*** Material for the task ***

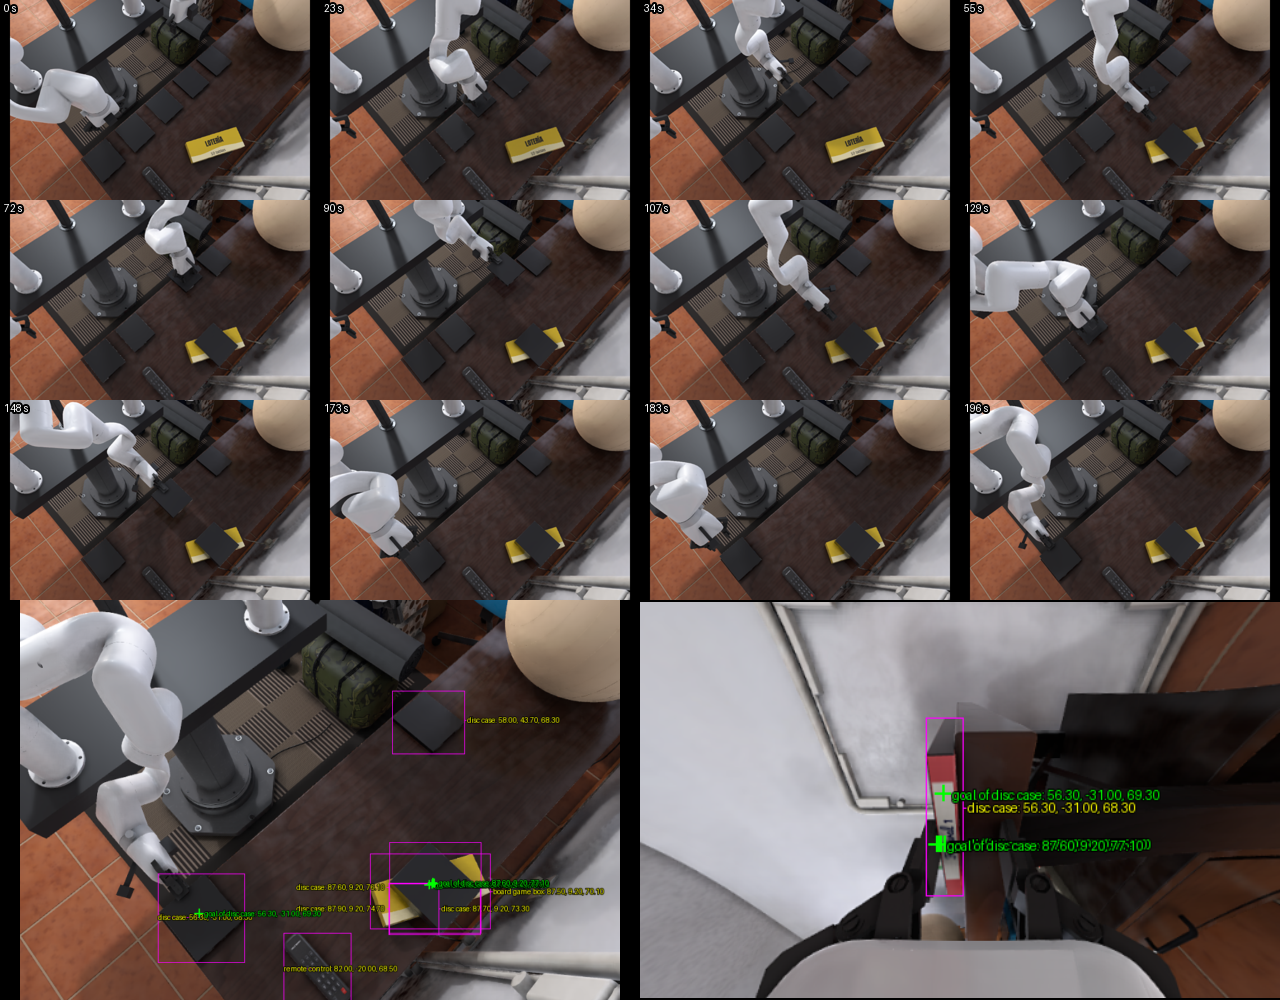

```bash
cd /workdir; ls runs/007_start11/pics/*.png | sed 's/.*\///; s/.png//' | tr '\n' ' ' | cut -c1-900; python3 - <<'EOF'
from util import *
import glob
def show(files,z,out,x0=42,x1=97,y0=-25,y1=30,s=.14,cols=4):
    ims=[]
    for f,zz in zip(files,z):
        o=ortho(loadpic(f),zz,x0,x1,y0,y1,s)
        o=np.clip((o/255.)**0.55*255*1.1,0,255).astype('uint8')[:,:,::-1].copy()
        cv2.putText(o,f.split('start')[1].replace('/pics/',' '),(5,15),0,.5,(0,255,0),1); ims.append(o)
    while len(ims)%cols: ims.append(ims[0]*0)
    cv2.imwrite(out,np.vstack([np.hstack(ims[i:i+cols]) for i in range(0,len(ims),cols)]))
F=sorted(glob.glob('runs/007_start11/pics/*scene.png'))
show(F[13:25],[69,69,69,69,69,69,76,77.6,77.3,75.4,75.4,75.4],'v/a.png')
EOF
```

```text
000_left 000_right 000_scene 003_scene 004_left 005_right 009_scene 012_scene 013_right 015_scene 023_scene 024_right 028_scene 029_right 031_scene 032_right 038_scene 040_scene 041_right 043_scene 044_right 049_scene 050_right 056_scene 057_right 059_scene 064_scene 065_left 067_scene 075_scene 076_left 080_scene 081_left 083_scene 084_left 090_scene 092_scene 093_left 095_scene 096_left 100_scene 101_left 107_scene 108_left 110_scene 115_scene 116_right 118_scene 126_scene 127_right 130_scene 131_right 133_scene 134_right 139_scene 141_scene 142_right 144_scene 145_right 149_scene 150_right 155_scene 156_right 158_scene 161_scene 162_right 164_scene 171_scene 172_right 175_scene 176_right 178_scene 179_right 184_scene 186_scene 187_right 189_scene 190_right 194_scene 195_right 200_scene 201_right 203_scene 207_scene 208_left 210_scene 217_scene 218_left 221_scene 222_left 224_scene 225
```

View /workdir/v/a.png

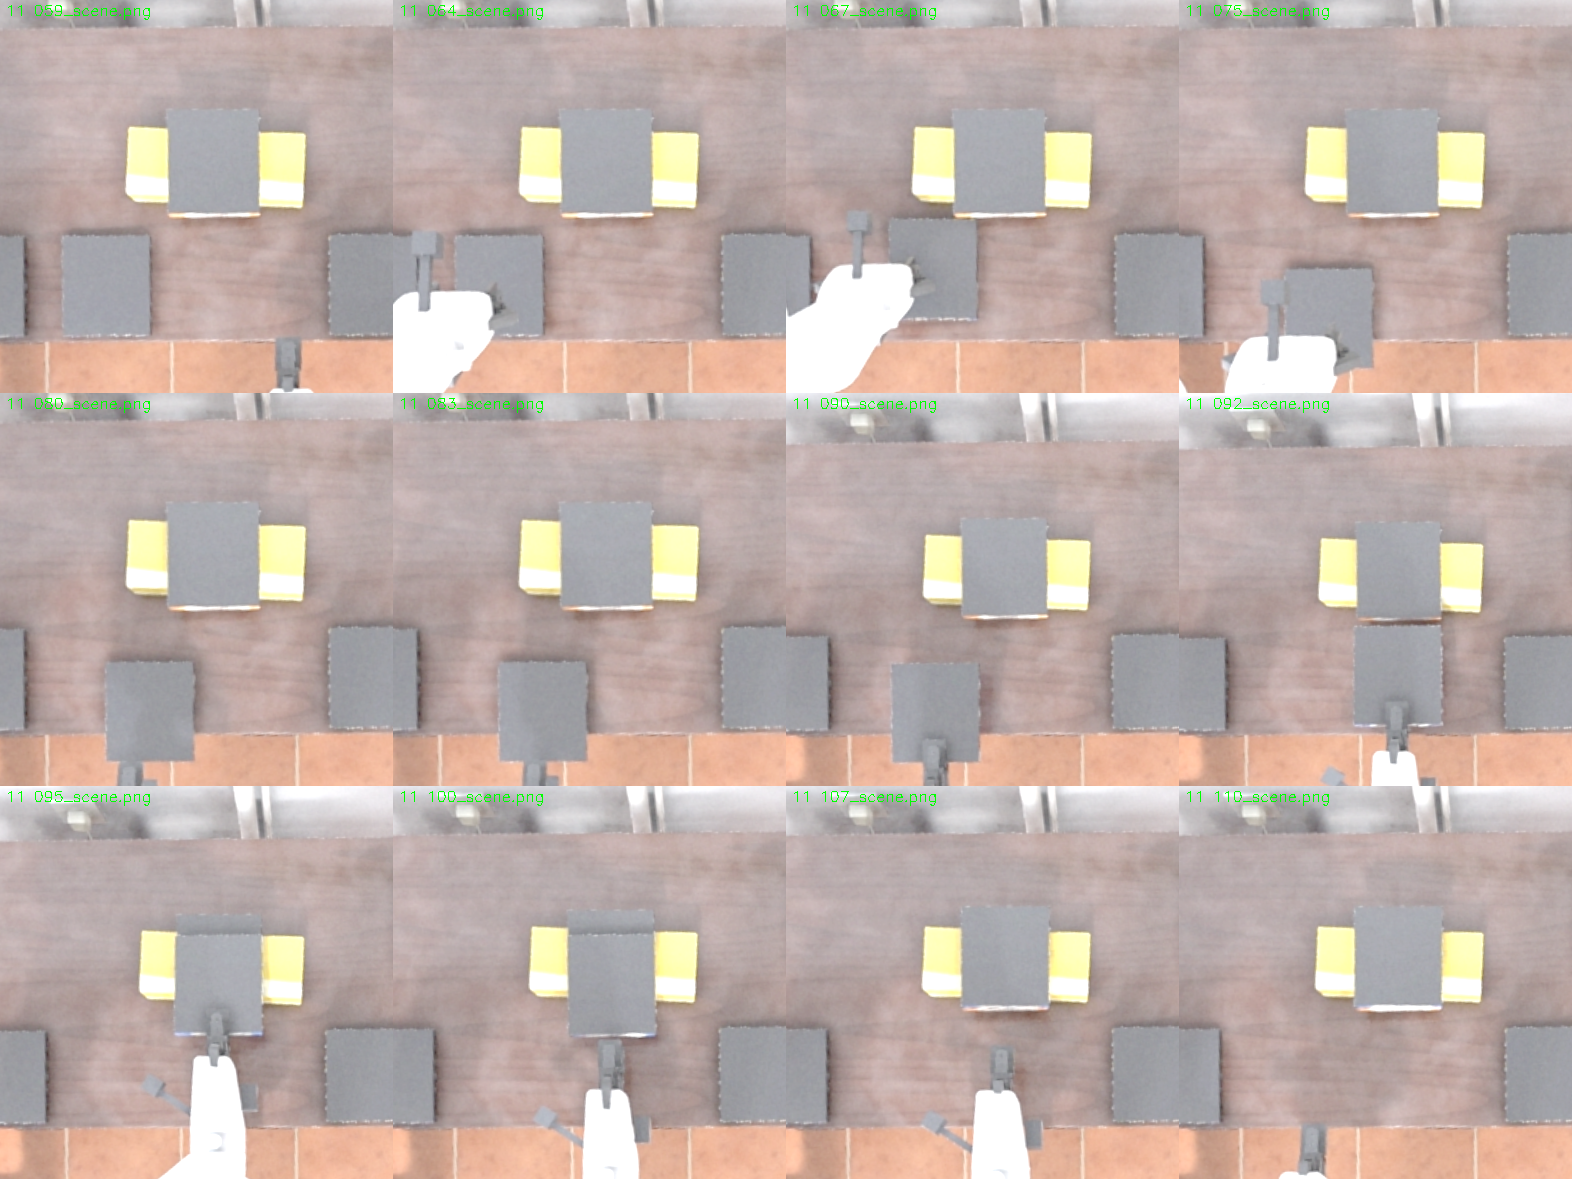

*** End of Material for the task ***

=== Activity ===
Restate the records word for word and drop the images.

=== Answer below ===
```bash
cd /workdir; ls runs/007_start11/pics/*.png | sed 's/.*\///; s/.png//' | tr '\n' ' ' | cut -c1-900; python3 - <<'EOF'
from util import *
import glob
def show(files,z,out,x0=42,x1=97,y0=-25,y1=30,s=.14,cols=4):
    ims=[]
    for f,zz in zip(files,z):
        o=ortho(loadpic(f),zz,x0,x1,y0,y1,s)
        o=np.clip((o/255.)**0.55*255*1.1,0,255).astype('uint8')[:,:,::-1].copy()
        cv2.putText(o,f.split('start')[1].replace('/pics/',' '),(5,15),0,.5,(0,255,0),1); ims.append(o)
    while len(ims)%cols: ims.append(ims[0]*0)
    cv2.imwrite(out,np.vstack([np.hstack(ims[i:i+cols]) for i in range(0,len(ims),cols)]))
F=sorted(glob.glob('runs/007_start11/pics/*scene.png'))
show(F[13:25],[69,69,69,69,69,69,76,77.6,77.3,75.4,75.4,75.4],'v/a.png')
EOF
```

```text
000_left 000_right 000_scene 003_scene 004_left 005_right 009_scene 012_scene 013_right 015_scene 023_scene 024_right 028_scene 029_right 031_scene 032_right 038_scene 040_scene 041_right 043_scene 044_right 049_scene 050_right 056_scene 057_right 059_scene 064_scene 065_left 067_scene 075_scene 076_left 080_scene 081_left 083_scene 084_left 090_scene 092_scene 093_left 095_scene 096_left 100_scene 101_left 107_scene 108_left 110_scene 115_scene 116_right 118_scene 126_scene 127_right 130_scene 131_right 133_scene 134_right 139_scene 141_scene 142_right 144_scene 145_right 149_scene 150_right 155_scene 156_right 158_scene 161_scene 162_right 164_scene 171_scene 172_right 175_scene 176_right 178_scene 179_right 184_scene 186_scene 187_right 189_scene 190_right 194_scene 195_right 200_scene 201_right 203_scene 207_scene 208_left 210_scene 217_scene 218_left 221_scene 222_left 224_scene 225
```

View /workdir/v/a.png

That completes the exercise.